This is my soapbox issue. Afox has already said a lot of this...
TLDR: Educate yourself. Know your coverage.
Most medical bankruptcies are caused when people get sick and then lose their jobs. They then also lose their health insurance that was tied to their jobs. Another cause is people who have high deductible and OOP maximums and no ability to pay them. Imagine you make $15 an hour and have a $4000 deductible. Those bills will just pile up, year after year.
However, we are FIRE folk, so neither of those issues apply to us. Our health insurance will not be tied to our jobs (retired), and we have saved for this (deductibles,etc.). For us the risk is in needing what’s not covered. So you need to know what’s not covered.
Out-of-network is the biggest risk. (1.) What hospital is an ambulance going to take you to in an emergency? Is it in your network? If that hospital is not, you need a different health plan. (2.) If you get cancer, where are you going for treatment? If those providers are not in your network, who is? If you aren’t happy with that, you need a different health plan. (3.) Are there any other doctors or hospitals you want access to if you get sick?
Next up is prescription drugs. All the insurance companies have their own rules about drugs - how many, how often, what requires pre-approval, what requires step therapy, what copay tier, etc.. You need to know how to access this information. If you take an expensive drug, and it’s not on your health plan formulary in a preferred tier, you need a different health plan.
Some things are just not covered. If you have dental, it’s only going to pay $1-2k per year maximum. Vision plans don’t pay out much more than you pay them. Hearing aids are rarely covered and cost thousands.
Does this mean you can’t retire? No. You could work, get sick, lose your job, and be in the same place.
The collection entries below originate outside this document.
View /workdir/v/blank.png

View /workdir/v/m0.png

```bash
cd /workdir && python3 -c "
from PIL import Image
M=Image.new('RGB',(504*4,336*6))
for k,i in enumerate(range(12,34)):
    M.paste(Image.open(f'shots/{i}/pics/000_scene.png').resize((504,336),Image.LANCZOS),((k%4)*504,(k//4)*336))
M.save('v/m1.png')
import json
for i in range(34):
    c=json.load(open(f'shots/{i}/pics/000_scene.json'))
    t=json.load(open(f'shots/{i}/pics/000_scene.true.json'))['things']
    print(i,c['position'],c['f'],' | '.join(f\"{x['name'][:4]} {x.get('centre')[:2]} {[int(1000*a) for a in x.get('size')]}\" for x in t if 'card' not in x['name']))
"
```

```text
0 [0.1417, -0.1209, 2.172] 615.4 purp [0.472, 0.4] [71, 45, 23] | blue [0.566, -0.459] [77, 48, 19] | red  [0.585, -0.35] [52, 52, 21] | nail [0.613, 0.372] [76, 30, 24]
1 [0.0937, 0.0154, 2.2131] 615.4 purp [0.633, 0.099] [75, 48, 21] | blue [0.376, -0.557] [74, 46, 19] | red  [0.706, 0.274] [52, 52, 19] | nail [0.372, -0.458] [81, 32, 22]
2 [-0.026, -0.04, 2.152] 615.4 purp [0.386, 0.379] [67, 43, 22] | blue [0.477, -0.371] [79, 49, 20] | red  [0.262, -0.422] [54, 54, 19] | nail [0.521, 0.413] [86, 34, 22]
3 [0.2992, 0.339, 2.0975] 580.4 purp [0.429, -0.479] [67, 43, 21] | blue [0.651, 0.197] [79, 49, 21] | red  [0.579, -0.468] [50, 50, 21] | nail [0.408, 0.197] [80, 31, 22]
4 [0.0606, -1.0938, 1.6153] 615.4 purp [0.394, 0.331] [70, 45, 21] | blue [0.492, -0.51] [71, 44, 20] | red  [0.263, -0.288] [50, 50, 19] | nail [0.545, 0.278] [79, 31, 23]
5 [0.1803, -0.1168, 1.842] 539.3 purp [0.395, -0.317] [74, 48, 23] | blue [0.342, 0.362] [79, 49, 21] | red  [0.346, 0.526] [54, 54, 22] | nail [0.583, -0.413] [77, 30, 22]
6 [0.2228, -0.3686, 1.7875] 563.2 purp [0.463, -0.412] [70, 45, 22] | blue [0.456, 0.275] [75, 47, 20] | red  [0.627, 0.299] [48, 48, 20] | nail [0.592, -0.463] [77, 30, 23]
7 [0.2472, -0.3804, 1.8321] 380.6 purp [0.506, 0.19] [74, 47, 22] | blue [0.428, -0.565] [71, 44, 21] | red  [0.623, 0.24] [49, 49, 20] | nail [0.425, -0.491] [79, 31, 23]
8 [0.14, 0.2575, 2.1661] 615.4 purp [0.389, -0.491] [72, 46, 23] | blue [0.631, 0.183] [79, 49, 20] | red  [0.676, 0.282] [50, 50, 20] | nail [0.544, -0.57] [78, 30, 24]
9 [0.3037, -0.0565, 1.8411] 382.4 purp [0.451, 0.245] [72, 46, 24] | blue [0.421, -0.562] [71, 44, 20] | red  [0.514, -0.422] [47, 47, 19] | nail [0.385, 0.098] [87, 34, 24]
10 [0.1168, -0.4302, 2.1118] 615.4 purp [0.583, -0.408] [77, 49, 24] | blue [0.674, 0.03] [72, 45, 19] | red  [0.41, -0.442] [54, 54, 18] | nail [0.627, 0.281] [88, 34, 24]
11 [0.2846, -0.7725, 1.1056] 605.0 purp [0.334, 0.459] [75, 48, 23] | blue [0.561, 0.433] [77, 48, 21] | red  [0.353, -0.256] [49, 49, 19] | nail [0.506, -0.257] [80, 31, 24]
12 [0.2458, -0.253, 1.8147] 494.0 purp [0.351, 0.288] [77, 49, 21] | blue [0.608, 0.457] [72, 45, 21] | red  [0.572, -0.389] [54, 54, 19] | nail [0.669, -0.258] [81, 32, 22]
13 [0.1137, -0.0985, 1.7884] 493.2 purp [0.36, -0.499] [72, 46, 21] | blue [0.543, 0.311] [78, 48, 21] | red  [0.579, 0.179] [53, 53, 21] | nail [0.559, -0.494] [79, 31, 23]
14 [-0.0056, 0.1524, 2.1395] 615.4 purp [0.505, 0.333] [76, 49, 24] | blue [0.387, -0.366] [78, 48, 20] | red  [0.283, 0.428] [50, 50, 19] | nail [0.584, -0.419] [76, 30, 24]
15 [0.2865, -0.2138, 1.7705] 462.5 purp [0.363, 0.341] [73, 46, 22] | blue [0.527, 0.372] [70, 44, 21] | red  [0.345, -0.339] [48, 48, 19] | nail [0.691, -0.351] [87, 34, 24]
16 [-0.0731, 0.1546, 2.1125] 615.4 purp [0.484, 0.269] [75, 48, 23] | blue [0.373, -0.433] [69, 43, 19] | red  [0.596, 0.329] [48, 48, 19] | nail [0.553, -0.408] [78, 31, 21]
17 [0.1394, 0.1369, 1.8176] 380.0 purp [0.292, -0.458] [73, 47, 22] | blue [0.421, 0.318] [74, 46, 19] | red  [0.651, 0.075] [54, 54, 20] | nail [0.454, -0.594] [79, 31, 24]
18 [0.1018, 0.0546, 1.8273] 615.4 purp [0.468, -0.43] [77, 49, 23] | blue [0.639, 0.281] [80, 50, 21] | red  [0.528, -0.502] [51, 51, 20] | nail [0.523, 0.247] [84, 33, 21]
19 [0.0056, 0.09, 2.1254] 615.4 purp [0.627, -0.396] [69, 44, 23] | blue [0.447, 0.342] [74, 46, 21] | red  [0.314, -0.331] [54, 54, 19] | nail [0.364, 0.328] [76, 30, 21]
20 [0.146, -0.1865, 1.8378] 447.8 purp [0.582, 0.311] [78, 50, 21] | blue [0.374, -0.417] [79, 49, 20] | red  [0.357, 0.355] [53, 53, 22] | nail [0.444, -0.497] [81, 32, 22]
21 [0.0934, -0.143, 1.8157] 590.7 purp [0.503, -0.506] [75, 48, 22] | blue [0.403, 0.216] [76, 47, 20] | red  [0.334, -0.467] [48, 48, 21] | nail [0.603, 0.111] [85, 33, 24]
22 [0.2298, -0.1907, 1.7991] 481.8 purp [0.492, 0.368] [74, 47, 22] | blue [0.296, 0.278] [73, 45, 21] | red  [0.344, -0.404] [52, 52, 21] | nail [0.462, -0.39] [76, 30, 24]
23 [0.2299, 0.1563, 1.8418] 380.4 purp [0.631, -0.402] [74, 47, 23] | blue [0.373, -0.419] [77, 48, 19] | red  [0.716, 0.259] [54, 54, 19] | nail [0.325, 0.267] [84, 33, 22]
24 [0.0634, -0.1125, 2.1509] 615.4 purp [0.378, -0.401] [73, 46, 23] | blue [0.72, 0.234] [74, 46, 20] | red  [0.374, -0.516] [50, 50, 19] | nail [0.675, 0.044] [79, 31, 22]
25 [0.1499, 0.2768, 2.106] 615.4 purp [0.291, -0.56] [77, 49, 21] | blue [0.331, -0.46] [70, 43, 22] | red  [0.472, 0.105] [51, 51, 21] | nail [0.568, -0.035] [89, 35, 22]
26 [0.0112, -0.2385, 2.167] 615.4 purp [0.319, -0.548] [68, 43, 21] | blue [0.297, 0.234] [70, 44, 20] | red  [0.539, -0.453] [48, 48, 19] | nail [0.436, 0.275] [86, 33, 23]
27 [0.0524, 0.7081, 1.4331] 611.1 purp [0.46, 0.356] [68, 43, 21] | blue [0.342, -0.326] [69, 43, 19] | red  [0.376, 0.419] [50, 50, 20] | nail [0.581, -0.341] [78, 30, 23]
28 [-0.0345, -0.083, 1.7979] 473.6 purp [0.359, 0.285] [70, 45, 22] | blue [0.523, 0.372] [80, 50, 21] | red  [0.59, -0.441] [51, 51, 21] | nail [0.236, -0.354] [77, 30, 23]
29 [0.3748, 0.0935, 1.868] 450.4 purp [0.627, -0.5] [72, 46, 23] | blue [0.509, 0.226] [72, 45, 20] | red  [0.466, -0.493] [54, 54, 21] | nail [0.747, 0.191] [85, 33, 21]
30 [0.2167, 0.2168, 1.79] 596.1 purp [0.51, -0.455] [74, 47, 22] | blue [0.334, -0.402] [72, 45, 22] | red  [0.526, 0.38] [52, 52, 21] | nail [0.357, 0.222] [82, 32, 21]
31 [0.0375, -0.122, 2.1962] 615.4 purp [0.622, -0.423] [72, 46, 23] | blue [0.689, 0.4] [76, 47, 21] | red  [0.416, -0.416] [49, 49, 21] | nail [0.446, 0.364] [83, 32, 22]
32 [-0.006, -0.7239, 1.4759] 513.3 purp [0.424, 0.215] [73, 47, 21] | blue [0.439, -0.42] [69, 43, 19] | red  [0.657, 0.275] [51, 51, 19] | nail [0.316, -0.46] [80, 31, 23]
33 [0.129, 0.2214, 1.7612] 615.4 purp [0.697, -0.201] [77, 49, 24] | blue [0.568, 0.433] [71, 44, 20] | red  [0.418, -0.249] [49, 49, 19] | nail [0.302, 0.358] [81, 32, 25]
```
The health insurance plan matters. I worked for several in my career. I live in a state with several that are good. Avoid for-profit plans. I would NEVER enroll in a United Healthcare plan.
Grievances and appeals work. And if they don’t, be the squeaky wheel. Send letters to the CEO of the company. File complaints with your state insurance office. Send letters to your Congressperson. I have seen firsthand how well these work.
Lastly, Medicare does not solve these problems. It has deductibles and coinsurance and does not even have an out-of-pocket maximum. It doesn't cover dental, vision, or hearing. You still pay 5% of all drug costs, even in catastrophic phase.